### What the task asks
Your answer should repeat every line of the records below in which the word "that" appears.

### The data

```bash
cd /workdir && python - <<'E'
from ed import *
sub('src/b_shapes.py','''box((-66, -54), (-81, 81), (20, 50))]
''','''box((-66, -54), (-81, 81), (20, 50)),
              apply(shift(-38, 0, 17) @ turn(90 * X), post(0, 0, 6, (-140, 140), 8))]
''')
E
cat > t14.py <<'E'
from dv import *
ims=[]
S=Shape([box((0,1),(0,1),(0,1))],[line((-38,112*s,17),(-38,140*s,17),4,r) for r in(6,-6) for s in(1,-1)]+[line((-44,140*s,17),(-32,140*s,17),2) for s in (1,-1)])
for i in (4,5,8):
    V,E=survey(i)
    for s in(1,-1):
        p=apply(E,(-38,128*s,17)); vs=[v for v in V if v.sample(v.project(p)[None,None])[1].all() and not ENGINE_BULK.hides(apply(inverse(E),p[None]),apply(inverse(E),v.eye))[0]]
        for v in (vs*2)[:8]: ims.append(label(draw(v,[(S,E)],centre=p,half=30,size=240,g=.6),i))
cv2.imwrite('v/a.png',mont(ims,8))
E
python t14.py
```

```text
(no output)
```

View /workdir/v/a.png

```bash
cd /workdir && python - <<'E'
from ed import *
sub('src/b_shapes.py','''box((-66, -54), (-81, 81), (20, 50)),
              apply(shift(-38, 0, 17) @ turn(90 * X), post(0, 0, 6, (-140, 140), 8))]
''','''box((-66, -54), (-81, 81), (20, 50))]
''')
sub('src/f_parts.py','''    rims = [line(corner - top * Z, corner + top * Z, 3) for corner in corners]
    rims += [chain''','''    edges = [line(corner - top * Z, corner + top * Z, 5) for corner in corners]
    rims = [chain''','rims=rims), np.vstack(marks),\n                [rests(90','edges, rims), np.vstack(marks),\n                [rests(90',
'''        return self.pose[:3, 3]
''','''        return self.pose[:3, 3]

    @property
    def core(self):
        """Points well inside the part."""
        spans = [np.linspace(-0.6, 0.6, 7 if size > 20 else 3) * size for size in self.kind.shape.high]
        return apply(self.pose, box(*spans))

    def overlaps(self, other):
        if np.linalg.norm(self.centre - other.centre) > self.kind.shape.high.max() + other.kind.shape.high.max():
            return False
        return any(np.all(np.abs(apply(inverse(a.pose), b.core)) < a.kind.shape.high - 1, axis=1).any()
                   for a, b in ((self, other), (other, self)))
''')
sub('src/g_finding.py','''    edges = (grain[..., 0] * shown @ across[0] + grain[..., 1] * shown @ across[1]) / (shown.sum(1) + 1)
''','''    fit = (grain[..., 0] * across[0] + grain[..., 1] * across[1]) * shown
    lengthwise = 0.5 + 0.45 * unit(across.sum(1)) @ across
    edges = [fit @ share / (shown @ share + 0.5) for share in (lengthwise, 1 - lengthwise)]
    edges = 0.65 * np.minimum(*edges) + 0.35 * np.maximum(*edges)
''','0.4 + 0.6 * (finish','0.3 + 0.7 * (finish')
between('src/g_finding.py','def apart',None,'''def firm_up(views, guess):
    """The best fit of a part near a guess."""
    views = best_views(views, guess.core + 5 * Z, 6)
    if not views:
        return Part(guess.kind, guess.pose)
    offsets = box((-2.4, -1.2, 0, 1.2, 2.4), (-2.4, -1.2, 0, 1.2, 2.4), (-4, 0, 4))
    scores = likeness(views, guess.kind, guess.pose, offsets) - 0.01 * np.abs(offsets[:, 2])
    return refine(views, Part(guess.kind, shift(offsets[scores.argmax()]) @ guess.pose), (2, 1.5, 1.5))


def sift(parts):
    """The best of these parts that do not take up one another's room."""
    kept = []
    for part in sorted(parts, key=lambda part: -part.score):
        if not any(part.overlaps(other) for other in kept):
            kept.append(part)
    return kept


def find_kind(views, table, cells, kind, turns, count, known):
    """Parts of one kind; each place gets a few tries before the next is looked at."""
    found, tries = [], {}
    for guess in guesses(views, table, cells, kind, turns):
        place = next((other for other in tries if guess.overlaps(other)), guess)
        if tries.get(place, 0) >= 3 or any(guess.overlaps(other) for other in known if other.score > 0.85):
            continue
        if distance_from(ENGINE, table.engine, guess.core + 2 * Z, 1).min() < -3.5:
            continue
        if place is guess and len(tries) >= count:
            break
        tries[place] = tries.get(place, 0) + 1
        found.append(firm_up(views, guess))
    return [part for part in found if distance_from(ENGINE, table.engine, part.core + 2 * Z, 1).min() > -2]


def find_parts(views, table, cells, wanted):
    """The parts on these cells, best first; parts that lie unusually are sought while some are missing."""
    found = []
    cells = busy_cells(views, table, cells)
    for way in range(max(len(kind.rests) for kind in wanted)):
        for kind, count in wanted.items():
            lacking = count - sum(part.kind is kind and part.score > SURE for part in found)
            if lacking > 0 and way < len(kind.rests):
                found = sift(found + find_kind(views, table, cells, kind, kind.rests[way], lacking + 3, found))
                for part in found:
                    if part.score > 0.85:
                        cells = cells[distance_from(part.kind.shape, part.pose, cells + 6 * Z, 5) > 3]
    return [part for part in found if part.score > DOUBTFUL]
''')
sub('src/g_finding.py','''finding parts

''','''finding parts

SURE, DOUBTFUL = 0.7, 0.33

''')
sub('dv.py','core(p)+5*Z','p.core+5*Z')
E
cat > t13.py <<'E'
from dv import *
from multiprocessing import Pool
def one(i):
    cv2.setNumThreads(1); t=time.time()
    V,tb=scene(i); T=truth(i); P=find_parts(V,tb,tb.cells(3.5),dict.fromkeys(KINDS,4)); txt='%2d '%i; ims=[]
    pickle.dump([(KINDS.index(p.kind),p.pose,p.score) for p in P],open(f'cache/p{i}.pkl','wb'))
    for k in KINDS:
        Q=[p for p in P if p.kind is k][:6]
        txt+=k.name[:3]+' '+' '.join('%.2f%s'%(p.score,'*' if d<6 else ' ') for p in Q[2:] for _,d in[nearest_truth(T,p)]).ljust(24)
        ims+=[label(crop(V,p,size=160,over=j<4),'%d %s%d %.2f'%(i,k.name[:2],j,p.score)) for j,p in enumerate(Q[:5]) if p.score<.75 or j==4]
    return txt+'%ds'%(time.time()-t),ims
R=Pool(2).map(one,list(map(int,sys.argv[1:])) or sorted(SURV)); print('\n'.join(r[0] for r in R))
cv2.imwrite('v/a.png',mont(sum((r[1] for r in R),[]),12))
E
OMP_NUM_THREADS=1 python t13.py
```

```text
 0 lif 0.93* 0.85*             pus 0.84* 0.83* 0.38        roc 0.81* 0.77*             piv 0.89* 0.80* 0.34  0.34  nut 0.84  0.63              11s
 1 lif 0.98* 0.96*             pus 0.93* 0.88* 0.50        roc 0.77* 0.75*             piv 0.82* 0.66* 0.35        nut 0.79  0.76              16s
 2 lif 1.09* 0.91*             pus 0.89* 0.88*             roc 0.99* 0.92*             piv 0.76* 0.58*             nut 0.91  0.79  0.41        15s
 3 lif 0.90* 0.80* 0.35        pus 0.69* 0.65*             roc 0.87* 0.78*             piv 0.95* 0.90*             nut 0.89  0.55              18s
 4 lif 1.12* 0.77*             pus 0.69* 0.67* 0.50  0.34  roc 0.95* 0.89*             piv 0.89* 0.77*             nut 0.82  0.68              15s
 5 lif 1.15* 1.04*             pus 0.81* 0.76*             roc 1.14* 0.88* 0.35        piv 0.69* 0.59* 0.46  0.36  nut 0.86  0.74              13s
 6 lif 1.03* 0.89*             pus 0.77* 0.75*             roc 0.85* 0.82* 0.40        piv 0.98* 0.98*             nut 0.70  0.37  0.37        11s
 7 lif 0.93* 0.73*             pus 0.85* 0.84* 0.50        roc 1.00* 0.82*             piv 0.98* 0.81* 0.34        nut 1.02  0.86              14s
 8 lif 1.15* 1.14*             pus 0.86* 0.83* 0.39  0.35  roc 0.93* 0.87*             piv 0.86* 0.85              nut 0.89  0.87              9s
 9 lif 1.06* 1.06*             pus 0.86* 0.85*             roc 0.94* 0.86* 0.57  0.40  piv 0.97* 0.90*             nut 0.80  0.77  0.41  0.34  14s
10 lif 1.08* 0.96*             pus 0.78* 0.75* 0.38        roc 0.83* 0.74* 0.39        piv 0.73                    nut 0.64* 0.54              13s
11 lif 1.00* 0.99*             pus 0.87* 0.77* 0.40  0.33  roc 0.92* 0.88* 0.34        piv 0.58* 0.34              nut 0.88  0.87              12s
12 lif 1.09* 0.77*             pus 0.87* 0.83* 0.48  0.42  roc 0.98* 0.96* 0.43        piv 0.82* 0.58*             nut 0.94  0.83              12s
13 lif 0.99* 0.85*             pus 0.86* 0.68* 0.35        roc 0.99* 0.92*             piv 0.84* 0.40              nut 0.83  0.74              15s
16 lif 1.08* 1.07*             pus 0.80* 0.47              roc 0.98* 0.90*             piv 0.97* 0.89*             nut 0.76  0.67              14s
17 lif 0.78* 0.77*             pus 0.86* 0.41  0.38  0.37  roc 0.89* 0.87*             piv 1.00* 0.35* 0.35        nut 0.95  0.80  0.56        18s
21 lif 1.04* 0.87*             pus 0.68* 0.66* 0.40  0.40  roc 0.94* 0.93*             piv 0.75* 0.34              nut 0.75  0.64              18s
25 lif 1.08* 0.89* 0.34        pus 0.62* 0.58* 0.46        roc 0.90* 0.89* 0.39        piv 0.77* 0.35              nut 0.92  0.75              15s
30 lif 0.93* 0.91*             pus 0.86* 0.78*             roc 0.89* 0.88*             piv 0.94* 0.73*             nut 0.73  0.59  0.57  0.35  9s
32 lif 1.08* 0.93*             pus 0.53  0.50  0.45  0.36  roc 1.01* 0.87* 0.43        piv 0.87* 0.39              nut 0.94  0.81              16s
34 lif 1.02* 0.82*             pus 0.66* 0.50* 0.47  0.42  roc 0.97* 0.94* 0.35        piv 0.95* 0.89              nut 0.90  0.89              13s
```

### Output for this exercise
    """The best of these parts that do not take up one another's room."""
    """The parts on these cells, best first; parts that lie unusually are sought while some are missing."""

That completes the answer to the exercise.